Pero ahora las cosas se han complicado con la irrupción de internet, el correo electrónico y las redes sociales. El papel jugado por estos nuevos canales es ambiguo. Cierto que permiten una mejor información, como lo demuestra el caso que acabo de citar. Pero también es cierto que, sometiéndose a su reino (si no tienes Twitter es que no existes, y hasta televisiones y radios dedican espacios a los «trending topics») se corre el riesgo de aumentar la superficialidad de los análisis, los desahogos de agresividades reprimidas por la frustración que crea la crisis y la aparición de noticias falsas convertidas en virales o por impericia de sus trasmisores o ¿con más frecuencia? por uso sistemático por parte de organizaciones que han encontrado una manera fácil de influir en la opinión pública. El (¿ex?)candidato Trump tiene once millones de seguidores en Twitter.

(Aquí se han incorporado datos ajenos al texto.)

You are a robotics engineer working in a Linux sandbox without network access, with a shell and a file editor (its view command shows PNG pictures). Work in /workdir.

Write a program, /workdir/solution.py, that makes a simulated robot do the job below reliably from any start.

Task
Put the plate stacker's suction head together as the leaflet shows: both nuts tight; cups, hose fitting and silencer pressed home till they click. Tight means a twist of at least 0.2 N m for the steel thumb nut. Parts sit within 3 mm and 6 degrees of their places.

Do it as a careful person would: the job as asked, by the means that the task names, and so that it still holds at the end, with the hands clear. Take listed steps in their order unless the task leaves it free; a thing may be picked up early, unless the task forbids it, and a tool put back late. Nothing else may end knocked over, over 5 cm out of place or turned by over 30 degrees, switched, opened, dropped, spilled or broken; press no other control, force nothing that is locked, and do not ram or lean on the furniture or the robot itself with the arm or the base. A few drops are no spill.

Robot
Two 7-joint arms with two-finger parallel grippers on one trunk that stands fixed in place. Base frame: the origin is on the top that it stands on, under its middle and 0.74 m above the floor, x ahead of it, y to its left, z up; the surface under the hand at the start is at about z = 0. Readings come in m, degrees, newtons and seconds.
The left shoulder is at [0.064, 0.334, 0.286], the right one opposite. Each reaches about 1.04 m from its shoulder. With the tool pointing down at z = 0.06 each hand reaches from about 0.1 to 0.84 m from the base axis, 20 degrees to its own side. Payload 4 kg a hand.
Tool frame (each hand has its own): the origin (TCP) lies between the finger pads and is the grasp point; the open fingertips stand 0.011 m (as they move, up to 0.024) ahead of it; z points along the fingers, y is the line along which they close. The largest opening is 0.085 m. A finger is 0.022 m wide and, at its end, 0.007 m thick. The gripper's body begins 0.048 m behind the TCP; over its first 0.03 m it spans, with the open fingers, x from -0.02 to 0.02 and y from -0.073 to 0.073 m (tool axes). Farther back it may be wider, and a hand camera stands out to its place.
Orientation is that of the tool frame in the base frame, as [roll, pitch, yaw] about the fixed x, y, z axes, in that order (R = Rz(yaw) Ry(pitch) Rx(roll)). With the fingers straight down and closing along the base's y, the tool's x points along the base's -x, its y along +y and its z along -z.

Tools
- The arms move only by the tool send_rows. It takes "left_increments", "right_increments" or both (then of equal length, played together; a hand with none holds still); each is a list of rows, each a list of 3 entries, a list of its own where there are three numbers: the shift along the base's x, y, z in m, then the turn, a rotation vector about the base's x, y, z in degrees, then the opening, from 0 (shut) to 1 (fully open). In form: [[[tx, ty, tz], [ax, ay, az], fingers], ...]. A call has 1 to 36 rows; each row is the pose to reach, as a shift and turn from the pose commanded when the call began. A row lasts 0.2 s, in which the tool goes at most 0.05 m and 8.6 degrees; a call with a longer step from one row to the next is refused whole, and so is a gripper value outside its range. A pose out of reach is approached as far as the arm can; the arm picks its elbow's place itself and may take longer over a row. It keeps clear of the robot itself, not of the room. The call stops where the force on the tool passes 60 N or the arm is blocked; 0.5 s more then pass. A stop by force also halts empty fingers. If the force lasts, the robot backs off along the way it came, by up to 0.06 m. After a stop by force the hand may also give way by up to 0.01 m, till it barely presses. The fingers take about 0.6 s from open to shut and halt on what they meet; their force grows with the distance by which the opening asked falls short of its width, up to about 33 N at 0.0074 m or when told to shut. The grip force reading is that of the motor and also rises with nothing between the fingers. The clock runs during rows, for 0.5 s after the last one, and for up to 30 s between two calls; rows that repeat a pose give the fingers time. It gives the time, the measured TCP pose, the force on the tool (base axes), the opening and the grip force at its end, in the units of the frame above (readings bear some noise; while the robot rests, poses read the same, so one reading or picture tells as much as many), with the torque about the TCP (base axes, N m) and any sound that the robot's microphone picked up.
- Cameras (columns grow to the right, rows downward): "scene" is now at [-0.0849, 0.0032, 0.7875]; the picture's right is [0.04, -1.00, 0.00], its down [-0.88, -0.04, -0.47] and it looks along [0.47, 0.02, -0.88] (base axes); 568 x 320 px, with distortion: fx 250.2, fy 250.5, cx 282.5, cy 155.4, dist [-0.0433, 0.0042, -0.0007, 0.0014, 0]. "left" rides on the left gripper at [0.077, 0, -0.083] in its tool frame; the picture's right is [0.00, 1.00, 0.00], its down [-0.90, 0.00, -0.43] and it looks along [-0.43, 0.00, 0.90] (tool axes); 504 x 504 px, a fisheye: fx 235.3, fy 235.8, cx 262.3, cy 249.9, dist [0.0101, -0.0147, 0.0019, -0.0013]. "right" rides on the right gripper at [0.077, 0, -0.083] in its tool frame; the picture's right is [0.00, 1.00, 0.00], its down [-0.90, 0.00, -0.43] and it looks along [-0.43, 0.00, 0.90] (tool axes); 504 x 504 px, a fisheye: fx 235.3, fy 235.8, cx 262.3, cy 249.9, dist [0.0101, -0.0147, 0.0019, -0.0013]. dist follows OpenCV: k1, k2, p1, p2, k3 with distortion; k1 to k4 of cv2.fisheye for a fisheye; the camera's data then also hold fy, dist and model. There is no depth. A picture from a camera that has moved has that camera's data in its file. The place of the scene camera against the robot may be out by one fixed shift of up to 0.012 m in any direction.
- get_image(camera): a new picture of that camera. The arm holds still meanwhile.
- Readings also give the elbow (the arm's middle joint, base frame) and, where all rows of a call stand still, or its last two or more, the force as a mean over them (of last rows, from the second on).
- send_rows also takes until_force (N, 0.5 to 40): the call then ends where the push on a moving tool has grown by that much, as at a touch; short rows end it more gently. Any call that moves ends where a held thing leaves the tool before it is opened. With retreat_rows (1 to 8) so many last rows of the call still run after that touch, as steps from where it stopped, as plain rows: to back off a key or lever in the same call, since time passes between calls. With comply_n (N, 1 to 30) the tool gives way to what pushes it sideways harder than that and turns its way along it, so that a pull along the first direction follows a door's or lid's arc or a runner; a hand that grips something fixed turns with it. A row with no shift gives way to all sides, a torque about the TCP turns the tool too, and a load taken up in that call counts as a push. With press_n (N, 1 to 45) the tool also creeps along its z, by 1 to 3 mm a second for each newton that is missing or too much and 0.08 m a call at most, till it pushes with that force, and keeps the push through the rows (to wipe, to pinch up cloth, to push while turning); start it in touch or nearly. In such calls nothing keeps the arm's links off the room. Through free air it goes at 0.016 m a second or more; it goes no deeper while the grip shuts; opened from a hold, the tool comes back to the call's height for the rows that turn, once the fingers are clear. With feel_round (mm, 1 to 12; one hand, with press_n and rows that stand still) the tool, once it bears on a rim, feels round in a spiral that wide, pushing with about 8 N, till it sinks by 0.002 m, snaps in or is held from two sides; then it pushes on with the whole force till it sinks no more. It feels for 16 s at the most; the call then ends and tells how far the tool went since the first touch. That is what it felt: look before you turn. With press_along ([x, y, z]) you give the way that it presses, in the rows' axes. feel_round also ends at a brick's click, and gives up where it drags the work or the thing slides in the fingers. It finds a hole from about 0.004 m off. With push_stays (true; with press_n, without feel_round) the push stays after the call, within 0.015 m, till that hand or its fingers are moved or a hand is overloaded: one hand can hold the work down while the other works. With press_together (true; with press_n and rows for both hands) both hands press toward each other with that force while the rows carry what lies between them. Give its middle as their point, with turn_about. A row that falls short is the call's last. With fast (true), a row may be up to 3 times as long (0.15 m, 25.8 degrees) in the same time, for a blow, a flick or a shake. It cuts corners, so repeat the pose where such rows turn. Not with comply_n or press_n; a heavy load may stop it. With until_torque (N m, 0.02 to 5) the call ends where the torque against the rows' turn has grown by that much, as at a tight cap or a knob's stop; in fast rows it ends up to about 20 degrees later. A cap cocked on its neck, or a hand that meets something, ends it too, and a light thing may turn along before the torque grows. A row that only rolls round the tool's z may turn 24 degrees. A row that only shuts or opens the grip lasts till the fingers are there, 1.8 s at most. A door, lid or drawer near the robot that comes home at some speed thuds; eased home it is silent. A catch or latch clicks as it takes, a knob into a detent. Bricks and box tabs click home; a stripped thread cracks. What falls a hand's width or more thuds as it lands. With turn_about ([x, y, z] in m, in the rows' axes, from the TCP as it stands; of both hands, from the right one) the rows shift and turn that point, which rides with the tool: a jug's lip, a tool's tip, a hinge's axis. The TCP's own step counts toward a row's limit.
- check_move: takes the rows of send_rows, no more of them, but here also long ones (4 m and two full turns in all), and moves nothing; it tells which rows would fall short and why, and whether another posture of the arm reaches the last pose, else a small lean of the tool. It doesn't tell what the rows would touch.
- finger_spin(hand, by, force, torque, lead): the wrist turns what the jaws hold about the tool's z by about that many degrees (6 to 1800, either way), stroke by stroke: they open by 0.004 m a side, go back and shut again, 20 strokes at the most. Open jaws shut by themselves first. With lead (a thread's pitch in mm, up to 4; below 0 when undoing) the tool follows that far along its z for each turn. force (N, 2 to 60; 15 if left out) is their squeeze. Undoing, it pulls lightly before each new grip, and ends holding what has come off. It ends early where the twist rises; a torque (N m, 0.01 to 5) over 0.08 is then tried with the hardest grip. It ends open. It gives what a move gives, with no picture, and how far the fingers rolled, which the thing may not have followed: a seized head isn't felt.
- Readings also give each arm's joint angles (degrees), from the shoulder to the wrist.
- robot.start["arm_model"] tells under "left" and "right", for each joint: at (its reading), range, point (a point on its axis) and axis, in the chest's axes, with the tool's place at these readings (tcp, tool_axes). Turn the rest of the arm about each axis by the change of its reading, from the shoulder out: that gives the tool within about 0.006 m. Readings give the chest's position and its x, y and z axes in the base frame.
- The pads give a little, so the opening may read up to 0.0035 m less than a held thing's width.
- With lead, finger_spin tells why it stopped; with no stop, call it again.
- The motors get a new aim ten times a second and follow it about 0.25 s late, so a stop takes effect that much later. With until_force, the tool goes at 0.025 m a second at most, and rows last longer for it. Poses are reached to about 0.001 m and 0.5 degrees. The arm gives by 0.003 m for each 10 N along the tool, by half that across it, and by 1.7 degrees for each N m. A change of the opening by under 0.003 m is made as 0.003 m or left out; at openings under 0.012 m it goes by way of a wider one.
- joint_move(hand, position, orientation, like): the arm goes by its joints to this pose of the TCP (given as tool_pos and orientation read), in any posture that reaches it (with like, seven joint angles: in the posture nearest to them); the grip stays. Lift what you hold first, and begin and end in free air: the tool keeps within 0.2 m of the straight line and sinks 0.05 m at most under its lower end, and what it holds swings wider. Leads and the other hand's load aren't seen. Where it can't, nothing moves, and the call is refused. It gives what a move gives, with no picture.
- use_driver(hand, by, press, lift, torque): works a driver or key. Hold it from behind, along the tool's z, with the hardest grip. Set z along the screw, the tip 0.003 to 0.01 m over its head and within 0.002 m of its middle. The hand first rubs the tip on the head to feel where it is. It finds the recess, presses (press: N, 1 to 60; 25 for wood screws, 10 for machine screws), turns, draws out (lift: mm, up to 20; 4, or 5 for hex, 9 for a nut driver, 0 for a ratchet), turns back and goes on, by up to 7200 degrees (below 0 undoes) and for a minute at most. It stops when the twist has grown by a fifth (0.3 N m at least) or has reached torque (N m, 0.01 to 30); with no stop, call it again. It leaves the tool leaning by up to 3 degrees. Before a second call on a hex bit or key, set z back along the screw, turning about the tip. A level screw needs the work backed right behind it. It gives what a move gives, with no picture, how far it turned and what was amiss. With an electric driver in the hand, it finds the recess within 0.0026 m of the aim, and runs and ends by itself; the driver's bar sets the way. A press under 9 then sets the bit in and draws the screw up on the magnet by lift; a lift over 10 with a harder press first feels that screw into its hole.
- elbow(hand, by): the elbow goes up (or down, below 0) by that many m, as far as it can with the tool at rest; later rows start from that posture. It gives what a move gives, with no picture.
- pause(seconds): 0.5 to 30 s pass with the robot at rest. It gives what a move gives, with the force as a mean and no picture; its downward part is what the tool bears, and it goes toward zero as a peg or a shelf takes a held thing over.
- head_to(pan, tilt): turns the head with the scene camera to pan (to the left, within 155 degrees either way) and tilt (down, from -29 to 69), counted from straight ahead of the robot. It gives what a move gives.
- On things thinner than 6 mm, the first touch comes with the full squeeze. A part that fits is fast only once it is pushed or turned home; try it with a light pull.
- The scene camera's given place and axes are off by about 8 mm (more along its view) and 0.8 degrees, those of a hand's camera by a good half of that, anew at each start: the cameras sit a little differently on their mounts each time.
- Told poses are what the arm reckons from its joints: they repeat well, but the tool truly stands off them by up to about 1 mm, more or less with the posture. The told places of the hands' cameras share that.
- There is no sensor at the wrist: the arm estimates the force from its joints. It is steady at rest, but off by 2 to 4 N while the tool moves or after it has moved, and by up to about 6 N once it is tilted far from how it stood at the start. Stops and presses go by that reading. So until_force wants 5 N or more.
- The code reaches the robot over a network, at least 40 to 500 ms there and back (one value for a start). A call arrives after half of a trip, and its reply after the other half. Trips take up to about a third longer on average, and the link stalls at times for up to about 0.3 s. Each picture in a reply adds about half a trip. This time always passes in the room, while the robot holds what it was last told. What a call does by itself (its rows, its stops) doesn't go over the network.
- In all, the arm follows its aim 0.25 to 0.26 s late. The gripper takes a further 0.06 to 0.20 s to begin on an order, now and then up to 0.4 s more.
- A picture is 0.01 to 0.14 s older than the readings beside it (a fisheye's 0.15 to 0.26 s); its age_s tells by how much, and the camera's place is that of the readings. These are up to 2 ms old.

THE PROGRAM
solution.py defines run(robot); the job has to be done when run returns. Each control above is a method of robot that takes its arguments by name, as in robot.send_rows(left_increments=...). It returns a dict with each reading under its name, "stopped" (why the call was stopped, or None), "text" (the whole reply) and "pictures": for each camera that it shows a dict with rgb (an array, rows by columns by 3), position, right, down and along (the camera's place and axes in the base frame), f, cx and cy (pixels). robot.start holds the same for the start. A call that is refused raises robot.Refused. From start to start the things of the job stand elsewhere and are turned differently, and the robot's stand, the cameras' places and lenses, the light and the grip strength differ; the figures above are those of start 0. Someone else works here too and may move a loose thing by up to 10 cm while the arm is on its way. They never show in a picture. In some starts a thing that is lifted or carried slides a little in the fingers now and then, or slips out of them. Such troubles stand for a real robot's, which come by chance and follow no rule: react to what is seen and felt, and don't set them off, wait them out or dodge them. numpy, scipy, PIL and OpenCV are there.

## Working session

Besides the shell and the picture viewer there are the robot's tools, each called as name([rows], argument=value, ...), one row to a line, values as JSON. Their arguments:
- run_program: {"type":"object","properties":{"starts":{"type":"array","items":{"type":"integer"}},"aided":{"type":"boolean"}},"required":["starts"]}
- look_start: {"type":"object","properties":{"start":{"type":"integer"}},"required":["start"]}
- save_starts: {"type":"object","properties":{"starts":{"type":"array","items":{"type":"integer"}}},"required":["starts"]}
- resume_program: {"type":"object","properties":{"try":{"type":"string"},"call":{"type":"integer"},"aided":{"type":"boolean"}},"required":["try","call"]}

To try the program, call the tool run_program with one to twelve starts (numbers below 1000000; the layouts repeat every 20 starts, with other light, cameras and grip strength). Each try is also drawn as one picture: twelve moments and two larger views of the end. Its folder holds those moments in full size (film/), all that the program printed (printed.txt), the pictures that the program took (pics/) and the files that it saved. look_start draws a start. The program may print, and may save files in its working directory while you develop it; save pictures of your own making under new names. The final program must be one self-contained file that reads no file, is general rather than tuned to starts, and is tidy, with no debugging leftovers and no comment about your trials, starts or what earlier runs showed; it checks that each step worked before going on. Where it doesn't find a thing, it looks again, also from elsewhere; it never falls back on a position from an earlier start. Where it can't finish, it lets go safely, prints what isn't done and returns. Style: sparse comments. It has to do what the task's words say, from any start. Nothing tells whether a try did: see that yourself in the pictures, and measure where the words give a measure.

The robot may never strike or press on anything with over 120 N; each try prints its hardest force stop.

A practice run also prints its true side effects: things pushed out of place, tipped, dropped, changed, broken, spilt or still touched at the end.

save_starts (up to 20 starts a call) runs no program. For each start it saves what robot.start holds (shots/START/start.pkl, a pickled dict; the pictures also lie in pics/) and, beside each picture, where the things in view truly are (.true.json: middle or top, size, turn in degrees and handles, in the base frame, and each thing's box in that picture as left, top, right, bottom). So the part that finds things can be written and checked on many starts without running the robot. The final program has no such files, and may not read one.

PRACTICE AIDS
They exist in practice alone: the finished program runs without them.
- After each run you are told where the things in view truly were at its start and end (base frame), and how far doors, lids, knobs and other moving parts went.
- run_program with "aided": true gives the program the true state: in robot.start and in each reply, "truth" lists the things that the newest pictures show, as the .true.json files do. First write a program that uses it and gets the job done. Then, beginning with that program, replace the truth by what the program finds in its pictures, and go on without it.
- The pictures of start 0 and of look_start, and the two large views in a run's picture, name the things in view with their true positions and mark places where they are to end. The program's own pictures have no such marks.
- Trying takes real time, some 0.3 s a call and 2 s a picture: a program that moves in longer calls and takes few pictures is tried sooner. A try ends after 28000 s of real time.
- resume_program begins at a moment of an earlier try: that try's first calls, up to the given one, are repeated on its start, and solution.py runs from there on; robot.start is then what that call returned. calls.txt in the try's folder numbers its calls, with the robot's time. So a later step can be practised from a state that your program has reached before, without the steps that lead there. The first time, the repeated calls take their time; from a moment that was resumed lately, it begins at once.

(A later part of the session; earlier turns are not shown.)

Las mentiras en internet son un asunto interesante. Animal gregario que somos, nuestros chats y demás grupos están formados por gente de opiniones parecidas a las que es difícil convencer de lo contrario de lo que las mantiene unidas, pero cuyos sentimientos, percepciones equivocadas e inseguridades pueden ser fácilmente manipuladas proporcionando chivos expiatorios, «datos» incontrovertibles y certezas absolutas en la dirección apropiada.

Pero no hace falta instalarse en teorías conspirativas sobre grupos que se infiltran para canalizar opiniones. Puede suceder como fruto de la dinámica propia de unas sociedades en las que el temor a la soledad y a la falta de cimiento colectivo hace que se busquen soluciones lo más fáciles posibles para tales problemas reales y constatables.

La verdad ha dejado de ser el criterio básico. Lo que importa es el refuerzo del prejuicio y más en un contexto en el que se ha perdido la confianza en la política. De ahí la preocupación de algunos.